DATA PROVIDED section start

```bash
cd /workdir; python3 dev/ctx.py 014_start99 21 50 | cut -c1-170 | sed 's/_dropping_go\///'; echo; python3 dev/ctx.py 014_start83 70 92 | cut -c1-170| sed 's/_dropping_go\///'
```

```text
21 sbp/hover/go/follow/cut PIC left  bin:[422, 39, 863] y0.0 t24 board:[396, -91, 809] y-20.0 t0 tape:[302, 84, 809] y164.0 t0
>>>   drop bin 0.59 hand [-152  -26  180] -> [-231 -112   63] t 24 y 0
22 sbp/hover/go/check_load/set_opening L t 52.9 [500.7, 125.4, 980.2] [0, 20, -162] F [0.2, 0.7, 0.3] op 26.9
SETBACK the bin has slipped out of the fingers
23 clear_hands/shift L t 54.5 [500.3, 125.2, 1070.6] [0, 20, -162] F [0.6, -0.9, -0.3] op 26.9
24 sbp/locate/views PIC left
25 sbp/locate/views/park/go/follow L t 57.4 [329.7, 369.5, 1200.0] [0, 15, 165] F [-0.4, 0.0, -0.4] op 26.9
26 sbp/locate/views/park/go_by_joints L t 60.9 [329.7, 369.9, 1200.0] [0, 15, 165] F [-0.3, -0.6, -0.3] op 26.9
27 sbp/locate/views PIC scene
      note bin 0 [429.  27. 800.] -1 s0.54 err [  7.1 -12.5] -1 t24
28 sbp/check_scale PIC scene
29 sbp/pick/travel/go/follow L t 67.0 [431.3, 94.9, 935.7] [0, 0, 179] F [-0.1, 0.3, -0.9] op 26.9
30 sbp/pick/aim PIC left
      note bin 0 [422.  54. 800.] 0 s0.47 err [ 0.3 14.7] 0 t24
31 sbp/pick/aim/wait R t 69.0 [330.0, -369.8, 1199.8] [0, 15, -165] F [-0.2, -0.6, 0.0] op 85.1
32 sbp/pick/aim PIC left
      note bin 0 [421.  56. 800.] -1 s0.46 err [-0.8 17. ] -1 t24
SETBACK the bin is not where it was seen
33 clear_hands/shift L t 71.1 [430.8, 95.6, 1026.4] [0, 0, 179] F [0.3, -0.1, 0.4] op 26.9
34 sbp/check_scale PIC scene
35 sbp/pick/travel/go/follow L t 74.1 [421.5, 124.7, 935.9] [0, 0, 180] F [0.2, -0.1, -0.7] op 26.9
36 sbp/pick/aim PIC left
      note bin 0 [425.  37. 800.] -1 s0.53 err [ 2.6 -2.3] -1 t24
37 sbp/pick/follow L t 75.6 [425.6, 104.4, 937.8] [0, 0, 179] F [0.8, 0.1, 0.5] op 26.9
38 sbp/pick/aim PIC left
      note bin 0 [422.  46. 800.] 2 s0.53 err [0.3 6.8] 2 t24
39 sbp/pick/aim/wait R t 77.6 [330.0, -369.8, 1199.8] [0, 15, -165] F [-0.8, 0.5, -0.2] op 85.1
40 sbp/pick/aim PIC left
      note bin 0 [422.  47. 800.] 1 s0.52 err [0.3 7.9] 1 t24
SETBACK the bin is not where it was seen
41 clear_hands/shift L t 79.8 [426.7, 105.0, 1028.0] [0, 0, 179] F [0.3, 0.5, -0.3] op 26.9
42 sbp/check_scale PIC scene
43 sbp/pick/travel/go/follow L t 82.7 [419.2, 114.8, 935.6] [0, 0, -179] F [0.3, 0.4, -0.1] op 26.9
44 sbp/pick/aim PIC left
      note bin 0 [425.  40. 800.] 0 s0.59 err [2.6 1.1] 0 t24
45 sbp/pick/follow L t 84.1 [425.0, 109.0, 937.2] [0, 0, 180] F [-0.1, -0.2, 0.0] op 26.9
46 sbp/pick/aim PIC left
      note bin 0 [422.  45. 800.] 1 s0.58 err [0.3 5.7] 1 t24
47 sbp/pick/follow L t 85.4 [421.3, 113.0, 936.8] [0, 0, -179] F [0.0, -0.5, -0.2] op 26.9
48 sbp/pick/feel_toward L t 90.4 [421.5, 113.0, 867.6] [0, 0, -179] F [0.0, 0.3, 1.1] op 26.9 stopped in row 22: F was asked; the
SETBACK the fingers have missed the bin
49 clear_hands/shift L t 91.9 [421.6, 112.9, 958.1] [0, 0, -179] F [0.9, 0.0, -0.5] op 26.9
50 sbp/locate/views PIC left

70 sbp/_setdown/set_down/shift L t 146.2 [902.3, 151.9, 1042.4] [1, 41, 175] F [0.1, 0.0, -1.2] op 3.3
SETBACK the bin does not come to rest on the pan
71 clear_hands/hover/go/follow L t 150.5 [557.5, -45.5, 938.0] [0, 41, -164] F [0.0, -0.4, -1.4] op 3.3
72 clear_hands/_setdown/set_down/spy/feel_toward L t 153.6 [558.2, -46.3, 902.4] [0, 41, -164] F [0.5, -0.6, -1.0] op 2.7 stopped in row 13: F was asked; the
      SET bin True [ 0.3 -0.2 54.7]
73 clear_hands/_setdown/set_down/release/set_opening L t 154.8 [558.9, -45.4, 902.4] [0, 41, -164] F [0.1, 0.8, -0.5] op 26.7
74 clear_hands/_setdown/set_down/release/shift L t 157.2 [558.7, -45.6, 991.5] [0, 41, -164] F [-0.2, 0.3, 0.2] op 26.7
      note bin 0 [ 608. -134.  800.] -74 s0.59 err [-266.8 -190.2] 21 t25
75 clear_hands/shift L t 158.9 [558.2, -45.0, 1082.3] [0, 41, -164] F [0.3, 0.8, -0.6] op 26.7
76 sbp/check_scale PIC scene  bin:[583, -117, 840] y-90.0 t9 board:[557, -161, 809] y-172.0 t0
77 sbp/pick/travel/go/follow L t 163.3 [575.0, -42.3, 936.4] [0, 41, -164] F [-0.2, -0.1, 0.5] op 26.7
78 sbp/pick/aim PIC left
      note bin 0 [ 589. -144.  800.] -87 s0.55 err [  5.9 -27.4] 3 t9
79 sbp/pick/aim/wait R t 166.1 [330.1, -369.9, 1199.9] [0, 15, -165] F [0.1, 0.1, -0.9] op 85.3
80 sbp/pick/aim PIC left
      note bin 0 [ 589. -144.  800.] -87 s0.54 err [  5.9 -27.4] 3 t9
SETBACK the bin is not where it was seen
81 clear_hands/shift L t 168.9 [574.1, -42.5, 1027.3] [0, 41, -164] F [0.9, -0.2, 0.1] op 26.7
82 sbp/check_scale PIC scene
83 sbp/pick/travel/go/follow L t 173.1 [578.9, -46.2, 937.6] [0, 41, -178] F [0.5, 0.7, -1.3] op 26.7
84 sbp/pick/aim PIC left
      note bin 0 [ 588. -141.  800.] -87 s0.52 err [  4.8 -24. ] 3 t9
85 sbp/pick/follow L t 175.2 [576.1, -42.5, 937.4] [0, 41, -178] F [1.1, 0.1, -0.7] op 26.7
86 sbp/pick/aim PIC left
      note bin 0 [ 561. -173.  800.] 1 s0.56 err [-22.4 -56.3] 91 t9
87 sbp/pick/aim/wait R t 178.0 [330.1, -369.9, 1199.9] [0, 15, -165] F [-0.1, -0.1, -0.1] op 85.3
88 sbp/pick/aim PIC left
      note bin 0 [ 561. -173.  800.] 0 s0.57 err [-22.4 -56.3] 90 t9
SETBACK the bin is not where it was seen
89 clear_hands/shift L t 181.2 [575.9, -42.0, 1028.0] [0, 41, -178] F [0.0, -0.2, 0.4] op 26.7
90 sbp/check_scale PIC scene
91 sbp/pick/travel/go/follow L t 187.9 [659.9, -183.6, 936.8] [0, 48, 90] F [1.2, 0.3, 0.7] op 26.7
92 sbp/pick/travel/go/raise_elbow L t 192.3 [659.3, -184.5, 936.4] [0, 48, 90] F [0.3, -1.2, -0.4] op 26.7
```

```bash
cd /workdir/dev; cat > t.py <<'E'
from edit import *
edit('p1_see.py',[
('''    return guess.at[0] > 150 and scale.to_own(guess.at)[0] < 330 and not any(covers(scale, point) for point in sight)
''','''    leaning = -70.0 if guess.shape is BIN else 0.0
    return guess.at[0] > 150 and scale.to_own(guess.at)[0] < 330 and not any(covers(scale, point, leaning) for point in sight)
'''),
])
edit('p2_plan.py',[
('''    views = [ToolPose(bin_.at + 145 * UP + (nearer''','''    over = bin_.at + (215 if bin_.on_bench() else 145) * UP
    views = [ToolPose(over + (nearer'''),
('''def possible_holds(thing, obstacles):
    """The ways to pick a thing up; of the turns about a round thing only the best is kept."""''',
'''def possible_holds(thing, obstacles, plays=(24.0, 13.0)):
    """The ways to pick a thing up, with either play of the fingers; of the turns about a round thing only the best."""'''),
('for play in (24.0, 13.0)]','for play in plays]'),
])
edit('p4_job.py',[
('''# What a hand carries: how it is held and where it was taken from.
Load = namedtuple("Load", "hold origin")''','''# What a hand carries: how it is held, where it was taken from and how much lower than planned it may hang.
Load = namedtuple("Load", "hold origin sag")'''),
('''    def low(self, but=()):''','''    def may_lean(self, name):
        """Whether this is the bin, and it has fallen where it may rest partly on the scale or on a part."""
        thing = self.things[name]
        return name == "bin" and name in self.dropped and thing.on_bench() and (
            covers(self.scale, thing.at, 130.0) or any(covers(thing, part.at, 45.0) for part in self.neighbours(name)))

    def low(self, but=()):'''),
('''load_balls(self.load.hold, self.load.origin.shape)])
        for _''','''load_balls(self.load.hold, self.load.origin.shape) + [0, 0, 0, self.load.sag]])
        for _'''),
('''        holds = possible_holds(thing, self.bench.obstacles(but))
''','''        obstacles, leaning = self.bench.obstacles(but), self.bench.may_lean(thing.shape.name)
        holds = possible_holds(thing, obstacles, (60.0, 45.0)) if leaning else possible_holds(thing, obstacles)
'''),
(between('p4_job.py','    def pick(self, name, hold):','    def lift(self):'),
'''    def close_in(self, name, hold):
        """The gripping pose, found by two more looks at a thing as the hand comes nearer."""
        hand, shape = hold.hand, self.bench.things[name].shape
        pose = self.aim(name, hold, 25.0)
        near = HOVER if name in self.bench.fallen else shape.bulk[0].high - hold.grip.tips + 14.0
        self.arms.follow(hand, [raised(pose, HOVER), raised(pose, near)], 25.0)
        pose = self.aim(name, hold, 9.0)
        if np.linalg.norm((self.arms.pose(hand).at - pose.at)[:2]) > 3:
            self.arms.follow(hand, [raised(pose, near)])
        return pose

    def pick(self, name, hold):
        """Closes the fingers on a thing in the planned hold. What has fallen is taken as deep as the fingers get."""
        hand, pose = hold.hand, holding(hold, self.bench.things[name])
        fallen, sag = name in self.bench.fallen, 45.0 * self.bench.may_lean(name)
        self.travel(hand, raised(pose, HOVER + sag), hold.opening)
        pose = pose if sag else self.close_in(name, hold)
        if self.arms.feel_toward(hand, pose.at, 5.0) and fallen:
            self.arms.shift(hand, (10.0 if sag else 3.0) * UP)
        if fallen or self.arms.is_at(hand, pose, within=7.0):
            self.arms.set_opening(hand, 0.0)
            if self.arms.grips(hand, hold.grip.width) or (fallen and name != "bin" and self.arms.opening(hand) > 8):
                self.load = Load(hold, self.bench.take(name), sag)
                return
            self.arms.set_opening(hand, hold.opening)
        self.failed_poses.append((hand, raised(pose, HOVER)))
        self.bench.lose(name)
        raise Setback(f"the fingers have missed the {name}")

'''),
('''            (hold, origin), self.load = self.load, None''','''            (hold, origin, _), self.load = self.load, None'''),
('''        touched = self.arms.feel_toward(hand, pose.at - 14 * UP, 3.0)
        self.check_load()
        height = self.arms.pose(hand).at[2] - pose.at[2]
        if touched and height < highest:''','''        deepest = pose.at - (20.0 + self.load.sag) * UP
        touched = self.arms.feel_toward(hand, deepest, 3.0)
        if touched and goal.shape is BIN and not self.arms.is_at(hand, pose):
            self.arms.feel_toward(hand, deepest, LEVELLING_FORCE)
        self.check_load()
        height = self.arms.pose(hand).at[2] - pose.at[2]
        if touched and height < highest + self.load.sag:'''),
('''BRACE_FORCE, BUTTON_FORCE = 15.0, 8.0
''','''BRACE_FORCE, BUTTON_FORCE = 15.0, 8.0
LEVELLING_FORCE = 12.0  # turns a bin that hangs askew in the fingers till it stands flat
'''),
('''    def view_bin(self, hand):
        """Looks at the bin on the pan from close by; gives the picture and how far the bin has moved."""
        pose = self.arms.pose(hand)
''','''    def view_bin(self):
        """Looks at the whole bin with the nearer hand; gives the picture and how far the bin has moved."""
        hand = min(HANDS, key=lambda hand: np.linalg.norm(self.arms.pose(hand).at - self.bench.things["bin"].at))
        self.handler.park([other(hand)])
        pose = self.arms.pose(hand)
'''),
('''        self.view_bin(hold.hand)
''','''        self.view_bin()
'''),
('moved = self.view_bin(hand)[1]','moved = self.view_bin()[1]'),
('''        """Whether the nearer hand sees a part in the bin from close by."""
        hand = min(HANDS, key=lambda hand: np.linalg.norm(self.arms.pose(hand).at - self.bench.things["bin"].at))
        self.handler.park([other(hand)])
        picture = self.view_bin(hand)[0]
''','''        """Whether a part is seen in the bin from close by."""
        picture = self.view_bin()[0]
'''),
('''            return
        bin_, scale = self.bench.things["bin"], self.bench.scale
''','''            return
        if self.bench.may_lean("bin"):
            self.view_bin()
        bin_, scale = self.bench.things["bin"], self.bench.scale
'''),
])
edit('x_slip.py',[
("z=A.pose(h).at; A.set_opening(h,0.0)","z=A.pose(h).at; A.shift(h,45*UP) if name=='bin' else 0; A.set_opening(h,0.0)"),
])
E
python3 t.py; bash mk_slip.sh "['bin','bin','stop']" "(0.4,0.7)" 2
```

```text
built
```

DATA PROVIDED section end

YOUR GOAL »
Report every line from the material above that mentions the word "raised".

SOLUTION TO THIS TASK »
        self.arms.follow(hand, [raised(pose, HOVER), raised(pose, near)], 25.0)
            self.arms.follow(hand, [raised(pose, near)])
        self.travel(hand, raised(pose, HOVER + sag), hold.opening)
        self.failed_poses.append((hand, raised(pose, HOVER)))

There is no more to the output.